While \({\mathscr{P}}{\mathscr{T}}\)-symmetry has been studied in a variety of fields, its applications seem to focus on optics, after experimental achievements in \({\mathscr{P}}{\mathscr{T}}\)-symmetric optical waveguides21, 22, where the control of gain and loss is more widely adopted than in other fields. Recently, it has been reported that the band structure of 2D \({\mathscr{P}}{\mathscr{T}}\)-symmetric photonic crystals can be engineered by controlling gain and loss, as in our results for quasi-1D lattices28. Basically, the photonic band structure of \({\mathscr{P}}{\mathscr{T}}\)-symmetric photonic crystals corresponds to the band structure in tight-binding lattice models because of the mathematical analogy between the Helmholtz equation and the Schrödinger equation. This analogy also gives the correspondence between the complex refractive index in an optical device and the complex potential in a lattice model.

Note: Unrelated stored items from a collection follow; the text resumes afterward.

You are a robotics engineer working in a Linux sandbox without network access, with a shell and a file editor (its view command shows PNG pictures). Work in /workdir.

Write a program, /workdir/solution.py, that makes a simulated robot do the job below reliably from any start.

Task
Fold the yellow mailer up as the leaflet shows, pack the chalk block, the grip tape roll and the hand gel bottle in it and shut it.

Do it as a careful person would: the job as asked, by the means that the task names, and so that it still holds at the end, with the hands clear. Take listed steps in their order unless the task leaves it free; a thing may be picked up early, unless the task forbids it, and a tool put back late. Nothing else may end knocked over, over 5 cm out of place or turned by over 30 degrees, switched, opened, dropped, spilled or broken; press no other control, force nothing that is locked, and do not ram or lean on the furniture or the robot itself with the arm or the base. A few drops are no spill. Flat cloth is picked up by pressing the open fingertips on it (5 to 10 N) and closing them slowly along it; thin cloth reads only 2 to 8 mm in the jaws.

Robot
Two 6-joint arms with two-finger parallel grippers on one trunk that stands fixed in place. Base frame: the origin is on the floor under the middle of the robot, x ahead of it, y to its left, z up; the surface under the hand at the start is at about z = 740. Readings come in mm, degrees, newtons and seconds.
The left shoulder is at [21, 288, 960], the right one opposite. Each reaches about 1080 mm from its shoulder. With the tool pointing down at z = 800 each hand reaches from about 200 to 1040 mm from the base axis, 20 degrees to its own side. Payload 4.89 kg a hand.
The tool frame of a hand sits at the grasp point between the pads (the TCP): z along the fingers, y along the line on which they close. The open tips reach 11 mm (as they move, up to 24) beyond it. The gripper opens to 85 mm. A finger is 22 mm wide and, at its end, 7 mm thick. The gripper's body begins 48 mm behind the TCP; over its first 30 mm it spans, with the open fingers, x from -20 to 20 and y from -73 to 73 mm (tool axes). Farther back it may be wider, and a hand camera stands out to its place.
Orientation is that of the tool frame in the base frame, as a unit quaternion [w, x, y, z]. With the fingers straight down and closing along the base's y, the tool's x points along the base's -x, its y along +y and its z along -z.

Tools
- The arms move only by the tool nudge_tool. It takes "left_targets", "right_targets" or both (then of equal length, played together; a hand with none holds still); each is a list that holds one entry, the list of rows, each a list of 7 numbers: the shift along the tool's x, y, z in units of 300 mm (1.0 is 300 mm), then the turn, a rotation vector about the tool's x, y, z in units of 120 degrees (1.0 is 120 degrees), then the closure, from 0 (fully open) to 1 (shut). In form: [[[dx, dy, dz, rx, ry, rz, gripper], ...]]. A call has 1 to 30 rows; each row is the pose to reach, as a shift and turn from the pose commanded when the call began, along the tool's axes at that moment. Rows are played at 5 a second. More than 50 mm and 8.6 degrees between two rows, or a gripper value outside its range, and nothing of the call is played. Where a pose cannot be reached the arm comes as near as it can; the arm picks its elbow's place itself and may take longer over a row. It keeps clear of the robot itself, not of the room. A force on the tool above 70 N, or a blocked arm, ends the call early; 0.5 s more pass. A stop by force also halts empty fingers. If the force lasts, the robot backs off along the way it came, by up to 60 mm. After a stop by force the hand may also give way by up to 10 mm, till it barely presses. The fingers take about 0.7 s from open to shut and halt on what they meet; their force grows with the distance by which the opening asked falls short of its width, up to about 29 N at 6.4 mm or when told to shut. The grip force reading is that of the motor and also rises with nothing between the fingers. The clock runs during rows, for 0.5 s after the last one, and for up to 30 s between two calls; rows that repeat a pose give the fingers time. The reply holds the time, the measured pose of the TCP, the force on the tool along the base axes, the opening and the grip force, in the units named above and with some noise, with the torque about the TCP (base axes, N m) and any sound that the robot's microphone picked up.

In summary, a reconfiguration of quantum states in \({\mathscr{P}}{\mathscr{T}}\)-symmetric quasi-one-dimensional lattices has been demonstrated, where the quantum states can be controlled by balanced gain and loss. We have explored how the variations of quantum states originate in the transition from the unbroken to broken \({\mathscr{P}}{\mathscr{T}}\)-symmetric phase, via exceptional point. As a result, transmission probabilities in the \({\mathscr{P}}{\mathscr{T}}\)-symmetric system are only determined by bands with an unbroken phase. Conversely, in the case of a non-\({\mathscr{P}}{\mathscr{T}}\)-symmetric system with overall gain and loss, transmission probability is determined by the broken \({\mathscr{P}}{\mathscr{T}}\)-symmetric phase of corresponding \({\mathscr{P}}{\mathscr{T}}\)-symmetric systems with a shift in imaginary energy by the amount of overall gain and loss.